Lewin’s model in practice
For anyone leading, facilitating, or experiencing organizational change, Lewin’s model may be a helpful guide. But Lewin’s contributions to social science were far broader than this single model of change.
In 1946, a year before he died, Lewin published a paper called “Action Research and Minority Problems.” In this and other writings, he called attention to the use of “incorrect stereotypes” and “racism” perpetuated in U.S. society in 1930-40. Lewin was one of the first researchers to conduct studies on intergroup relations (relationships between different groups of people in society) using scientific methods. Still unpacking this work today.
I wondered how Lewin might apply the unfreeze-change-refreeze model to frame questions around addressing racial equity in organizational contexts. I’d invite you to reflect on this question for yourself in the figure below. Below, I applied his model from a school perspective.
Unfreeze: Which parts of the “way things are done in our school” could be inequitable, biased, or experienced as discriminatory by some of our students or families? How would we know if this is the case?
Change: How will we keep educators on board with our new school disciplinary approach that requires daily adjustments in how educators think about student behaviors and consequences?
(Re)freeze: We are seeing improvements in outcomes for our students. Now, what systems, policies, or structures need to be in place for these changes to sustain?

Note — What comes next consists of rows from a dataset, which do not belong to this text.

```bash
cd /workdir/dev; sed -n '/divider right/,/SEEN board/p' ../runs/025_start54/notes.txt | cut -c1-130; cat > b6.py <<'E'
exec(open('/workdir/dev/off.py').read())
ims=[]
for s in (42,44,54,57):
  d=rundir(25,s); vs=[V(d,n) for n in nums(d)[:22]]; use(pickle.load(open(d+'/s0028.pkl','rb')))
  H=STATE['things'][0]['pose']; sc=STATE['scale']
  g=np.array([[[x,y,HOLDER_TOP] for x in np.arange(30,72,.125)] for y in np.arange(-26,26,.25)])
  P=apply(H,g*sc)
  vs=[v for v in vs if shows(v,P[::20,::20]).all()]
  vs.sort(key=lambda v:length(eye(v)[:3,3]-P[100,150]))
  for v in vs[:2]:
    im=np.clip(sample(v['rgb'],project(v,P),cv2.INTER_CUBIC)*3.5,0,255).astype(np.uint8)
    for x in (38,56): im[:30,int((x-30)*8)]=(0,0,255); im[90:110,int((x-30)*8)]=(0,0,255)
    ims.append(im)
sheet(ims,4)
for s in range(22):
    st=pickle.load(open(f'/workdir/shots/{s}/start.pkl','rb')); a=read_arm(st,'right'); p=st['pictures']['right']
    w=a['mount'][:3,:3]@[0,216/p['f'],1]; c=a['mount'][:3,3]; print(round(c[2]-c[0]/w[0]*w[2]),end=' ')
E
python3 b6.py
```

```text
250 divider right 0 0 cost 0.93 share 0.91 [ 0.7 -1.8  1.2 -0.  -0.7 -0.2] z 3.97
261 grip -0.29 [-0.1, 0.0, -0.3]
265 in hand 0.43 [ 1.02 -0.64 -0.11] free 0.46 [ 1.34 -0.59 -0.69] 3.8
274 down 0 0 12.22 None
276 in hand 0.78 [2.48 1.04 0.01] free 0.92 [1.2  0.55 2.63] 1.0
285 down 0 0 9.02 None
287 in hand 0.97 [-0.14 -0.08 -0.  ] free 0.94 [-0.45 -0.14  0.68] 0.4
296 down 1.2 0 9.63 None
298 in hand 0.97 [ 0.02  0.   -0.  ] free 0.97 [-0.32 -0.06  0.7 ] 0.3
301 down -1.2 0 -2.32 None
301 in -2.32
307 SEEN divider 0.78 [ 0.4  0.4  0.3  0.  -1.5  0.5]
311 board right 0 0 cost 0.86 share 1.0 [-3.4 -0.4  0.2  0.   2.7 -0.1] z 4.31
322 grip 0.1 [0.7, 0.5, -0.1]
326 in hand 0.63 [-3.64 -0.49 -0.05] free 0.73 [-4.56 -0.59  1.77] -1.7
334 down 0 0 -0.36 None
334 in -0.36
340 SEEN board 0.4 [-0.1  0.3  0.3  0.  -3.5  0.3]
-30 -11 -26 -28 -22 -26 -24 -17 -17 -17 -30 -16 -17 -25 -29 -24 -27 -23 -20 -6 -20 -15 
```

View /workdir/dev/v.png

Lewin’s observations and work continue to inspire and challenge me.
I’ll leave you with this quote from Lewin’s writings (1946) published just before he passed. His words seem to ring true as much today as they did then:
In recent years, we have started to realize that so-called minority problems are in fact majority problems, that the Black problem is the problem of the white, that the Jewish problem is the problem of the non-Jew, and so on...A large-scale effort of social research on intergroup relations doubtless would be able to have a lasting effect on the history of this country. It is equally clear, however, that this job demands from social scientists the utmost amount of courage. It needs courage as Plato defines it. It needs the best of what the best among us can give, and the help of everybody.